The increase in suffering for teh 'rest of teh world', in raising the standard of living of ONE country, woudl be marginal.
: : But unless people are exposed to different viewpoints, I don't see the point of saying that they are free. Teh end result is teh same. People must eb informed, ergo educated, to be really free.
: Again - at the cost of doing so, and of people who want to do something else with their own lives rather than met endless obligations.
Even if they do lose a bit of freedom, the gain for teh destitute mroe than counterbalances it.
: : In the case of right wing terrorists, I think that specific actiosn such as bombing hospitals and raping children would clearly reduce their claim to any rights or consideration.
: Same with those left wing terrorists who murdered German bank chief years ago then?

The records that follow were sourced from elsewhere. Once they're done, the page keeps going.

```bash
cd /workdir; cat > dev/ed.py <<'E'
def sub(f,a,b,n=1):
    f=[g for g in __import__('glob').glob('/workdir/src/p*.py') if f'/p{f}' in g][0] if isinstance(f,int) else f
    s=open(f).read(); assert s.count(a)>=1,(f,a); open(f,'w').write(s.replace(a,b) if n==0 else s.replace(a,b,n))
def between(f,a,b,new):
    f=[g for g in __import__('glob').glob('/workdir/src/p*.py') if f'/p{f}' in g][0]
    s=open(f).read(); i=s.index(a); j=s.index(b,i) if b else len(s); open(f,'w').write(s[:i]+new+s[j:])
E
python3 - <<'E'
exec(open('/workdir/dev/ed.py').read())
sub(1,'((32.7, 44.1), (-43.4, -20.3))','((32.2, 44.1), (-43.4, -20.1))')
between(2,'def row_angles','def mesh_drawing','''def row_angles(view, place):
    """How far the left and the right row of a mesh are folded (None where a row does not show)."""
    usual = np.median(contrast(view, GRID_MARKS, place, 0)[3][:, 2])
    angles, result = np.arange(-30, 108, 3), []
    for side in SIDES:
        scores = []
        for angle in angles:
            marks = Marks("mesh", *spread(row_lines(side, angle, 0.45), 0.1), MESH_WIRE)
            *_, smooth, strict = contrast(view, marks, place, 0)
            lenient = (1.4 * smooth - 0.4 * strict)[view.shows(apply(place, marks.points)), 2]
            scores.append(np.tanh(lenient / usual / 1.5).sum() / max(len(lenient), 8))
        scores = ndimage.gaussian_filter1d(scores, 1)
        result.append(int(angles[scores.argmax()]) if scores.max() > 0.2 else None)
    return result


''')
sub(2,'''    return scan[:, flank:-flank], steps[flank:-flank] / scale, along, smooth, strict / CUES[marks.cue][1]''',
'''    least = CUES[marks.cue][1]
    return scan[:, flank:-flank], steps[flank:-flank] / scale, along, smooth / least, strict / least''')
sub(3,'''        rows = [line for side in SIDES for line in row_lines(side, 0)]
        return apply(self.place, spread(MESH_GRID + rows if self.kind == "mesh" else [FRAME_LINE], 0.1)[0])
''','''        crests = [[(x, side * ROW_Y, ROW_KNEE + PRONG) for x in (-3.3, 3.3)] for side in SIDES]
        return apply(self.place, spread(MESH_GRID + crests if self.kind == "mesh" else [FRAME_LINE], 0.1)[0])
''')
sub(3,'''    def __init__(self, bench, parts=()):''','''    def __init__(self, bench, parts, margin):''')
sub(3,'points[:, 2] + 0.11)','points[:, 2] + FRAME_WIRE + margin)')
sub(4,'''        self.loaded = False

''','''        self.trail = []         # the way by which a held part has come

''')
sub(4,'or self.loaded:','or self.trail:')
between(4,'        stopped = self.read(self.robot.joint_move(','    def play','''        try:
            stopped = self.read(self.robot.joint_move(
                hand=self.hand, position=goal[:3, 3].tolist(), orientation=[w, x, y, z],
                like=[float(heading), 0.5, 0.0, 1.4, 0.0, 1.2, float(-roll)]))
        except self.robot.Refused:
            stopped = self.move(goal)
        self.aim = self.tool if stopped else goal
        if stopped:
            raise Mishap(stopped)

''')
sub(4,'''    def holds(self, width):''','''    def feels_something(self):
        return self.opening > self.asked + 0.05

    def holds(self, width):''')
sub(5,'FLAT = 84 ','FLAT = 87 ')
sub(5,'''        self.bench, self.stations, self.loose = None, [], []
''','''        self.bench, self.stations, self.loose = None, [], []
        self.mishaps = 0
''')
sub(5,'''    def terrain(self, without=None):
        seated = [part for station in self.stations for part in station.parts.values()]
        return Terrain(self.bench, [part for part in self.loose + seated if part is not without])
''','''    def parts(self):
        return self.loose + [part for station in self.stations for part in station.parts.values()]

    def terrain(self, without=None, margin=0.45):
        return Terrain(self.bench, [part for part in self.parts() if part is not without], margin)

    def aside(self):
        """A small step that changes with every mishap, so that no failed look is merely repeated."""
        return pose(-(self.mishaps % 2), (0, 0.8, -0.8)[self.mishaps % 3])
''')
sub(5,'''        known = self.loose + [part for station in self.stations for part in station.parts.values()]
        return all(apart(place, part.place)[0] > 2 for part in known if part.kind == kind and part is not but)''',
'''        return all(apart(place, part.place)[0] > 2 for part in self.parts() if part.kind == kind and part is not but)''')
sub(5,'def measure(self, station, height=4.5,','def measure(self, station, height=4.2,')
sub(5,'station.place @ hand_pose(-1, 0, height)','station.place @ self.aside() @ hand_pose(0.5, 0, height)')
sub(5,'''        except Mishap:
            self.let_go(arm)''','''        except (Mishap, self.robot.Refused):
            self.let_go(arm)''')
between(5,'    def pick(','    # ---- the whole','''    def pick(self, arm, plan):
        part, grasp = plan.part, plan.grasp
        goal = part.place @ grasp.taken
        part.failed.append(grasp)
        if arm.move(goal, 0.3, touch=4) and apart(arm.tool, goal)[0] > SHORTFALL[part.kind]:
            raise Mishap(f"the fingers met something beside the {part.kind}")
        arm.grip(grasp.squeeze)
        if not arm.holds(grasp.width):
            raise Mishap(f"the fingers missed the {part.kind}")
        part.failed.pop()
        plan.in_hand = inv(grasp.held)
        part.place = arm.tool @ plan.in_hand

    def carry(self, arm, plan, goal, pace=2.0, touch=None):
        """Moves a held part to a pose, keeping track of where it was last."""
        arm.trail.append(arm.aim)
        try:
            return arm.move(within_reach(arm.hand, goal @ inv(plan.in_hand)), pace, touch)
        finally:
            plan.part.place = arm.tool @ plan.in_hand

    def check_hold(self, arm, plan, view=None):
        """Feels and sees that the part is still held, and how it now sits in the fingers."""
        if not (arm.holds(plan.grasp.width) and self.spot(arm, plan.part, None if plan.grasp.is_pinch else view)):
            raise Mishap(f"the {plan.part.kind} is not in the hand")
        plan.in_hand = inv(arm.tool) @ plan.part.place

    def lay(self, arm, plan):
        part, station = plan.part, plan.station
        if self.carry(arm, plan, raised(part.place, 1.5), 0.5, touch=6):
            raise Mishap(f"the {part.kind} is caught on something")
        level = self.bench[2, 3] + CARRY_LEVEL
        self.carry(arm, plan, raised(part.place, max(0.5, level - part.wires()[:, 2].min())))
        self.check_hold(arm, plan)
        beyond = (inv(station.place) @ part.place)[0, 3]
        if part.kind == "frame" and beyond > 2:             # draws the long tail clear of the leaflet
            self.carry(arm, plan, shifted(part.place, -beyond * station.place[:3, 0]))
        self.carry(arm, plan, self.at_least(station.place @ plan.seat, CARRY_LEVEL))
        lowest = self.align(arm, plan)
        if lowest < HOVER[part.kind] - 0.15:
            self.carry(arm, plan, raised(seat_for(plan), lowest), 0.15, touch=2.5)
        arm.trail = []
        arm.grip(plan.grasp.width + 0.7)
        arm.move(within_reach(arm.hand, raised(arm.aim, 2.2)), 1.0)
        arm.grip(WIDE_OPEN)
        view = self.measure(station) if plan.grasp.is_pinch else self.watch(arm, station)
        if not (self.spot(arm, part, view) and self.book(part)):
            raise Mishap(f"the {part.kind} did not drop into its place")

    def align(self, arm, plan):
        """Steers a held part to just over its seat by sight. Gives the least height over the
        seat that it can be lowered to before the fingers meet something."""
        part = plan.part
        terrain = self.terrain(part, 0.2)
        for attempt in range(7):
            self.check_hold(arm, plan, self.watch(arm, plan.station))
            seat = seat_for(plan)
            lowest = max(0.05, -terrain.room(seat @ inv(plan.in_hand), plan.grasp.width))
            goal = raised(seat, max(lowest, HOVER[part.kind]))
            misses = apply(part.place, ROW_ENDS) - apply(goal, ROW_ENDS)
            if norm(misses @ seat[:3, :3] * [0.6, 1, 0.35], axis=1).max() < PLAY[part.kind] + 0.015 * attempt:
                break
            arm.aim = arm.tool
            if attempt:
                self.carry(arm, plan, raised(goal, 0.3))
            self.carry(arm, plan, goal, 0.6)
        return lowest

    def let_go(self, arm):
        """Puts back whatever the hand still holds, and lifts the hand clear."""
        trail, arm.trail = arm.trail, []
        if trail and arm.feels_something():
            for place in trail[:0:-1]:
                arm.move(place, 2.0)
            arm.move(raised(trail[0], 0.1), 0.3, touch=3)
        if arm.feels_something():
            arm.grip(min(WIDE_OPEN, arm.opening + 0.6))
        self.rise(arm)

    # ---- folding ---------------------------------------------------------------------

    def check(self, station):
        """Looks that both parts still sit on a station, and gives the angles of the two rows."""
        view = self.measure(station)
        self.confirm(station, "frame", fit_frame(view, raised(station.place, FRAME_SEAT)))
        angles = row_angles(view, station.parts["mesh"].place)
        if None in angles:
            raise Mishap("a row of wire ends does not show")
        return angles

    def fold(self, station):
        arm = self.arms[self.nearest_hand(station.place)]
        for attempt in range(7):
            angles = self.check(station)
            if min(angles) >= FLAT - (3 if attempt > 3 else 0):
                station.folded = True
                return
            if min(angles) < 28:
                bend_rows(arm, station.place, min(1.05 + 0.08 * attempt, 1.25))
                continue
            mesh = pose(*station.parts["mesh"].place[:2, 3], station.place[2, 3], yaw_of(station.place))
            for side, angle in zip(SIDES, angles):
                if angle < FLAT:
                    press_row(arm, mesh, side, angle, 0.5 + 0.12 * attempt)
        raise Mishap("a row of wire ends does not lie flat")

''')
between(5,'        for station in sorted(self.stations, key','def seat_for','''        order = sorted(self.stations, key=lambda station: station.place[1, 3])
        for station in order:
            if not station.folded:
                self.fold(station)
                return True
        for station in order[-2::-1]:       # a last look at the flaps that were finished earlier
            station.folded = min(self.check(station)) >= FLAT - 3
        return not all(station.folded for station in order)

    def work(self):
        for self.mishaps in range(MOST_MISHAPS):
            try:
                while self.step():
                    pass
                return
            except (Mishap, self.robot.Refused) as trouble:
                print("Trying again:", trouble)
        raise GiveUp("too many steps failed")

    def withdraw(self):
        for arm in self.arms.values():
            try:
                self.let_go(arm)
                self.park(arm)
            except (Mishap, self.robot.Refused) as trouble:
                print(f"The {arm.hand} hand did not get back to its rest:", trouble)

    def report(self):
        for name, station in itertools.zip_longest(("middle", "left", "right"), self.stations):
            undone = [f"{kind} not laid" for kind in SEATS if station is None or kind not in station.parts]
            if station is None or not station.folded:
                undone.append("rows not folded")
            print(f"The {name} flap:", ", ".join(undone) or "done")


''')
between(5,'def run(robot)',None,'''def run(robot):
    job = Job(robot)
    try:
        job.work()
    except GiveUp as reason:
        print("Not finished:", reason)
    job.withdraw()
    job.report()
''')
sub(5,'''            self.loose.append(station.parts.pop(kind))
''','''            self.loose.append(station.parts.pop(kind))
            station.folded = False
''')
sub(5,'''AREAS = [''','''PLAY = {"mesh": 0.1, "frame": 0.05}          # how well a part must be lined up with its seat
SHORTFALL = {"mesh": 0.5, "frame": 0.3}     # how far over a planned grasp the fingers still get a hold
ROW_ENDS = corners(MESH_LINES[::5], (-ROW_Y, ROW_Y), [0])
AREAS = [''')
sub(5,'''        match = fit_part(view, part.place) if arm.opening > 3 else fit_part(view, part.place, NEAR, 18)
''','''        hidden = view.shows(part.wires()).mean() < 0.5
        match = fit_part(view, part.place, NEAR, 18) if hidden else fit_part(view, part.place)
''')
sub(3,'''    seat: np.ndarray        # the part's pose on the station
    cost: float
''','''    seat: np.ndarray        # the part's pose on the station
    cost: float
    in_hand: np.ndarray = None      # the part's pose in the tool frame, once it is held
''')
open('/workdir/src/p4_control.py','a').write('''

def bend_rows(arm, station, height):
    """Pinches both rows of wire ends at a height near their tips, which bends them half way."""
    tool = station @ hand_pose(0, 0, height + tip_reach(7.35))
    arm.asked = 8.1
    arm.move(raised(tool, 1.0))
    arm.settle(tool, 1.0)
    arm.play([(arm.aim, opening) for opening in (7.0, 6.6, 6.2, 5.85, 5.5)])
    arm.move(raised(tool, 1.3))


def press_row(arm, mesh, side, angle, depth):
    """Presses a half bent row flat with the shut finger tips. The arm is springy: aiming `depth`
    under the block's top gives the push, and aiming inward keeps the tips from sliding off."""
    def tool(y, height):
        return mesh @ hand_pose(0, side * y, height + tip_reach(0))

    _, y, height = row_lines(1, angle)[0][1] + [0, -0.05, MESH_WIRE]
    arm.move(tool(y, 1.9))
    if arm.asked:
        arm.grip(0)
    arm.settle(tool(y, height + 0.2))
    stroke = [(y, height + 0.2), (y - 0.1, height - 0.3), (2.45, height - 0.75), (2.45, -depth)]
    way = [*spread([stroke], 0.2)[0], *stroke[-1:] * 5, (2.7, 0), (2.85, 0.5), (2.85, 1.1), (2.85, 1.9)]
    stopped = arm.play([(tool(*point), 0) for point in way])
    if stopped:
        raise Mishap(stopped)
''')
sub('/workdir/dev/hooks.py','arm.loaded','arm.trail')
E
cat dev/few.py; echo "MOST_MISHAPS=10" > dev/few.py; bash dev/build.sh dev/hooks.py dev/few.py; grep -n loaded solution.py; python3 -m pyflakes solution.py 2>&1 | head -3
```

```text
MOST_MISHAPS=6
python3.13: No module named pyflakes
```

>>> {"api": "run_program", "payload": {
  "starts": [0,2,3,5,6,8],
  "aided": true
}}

YEs, I don't much approve of teh Baader Meinhof gang either, but bear in mind that there are differences bewteen semi-judicial assassinations, which punish specific peopel for specofoc crimes committed, and the kind of random, fear-spawning targeting of civilians that right wing movements seem to prefer. Though the VietCong did engage in teh latter, for exampel, most fo tehir killings tended to be of the former variety. Assassination and terrorism, although they're both generally bad, are not morally equivalent; teh latter is much worse.
: : Although to be frank, if it comes to making a choice between who si to get scarce medications, jsut being a Nazi would put someone pretty far down on my list.....
: Right - so you can appreciate the problem - you discriminate personally between the people (inc yourself) who would receive your effort.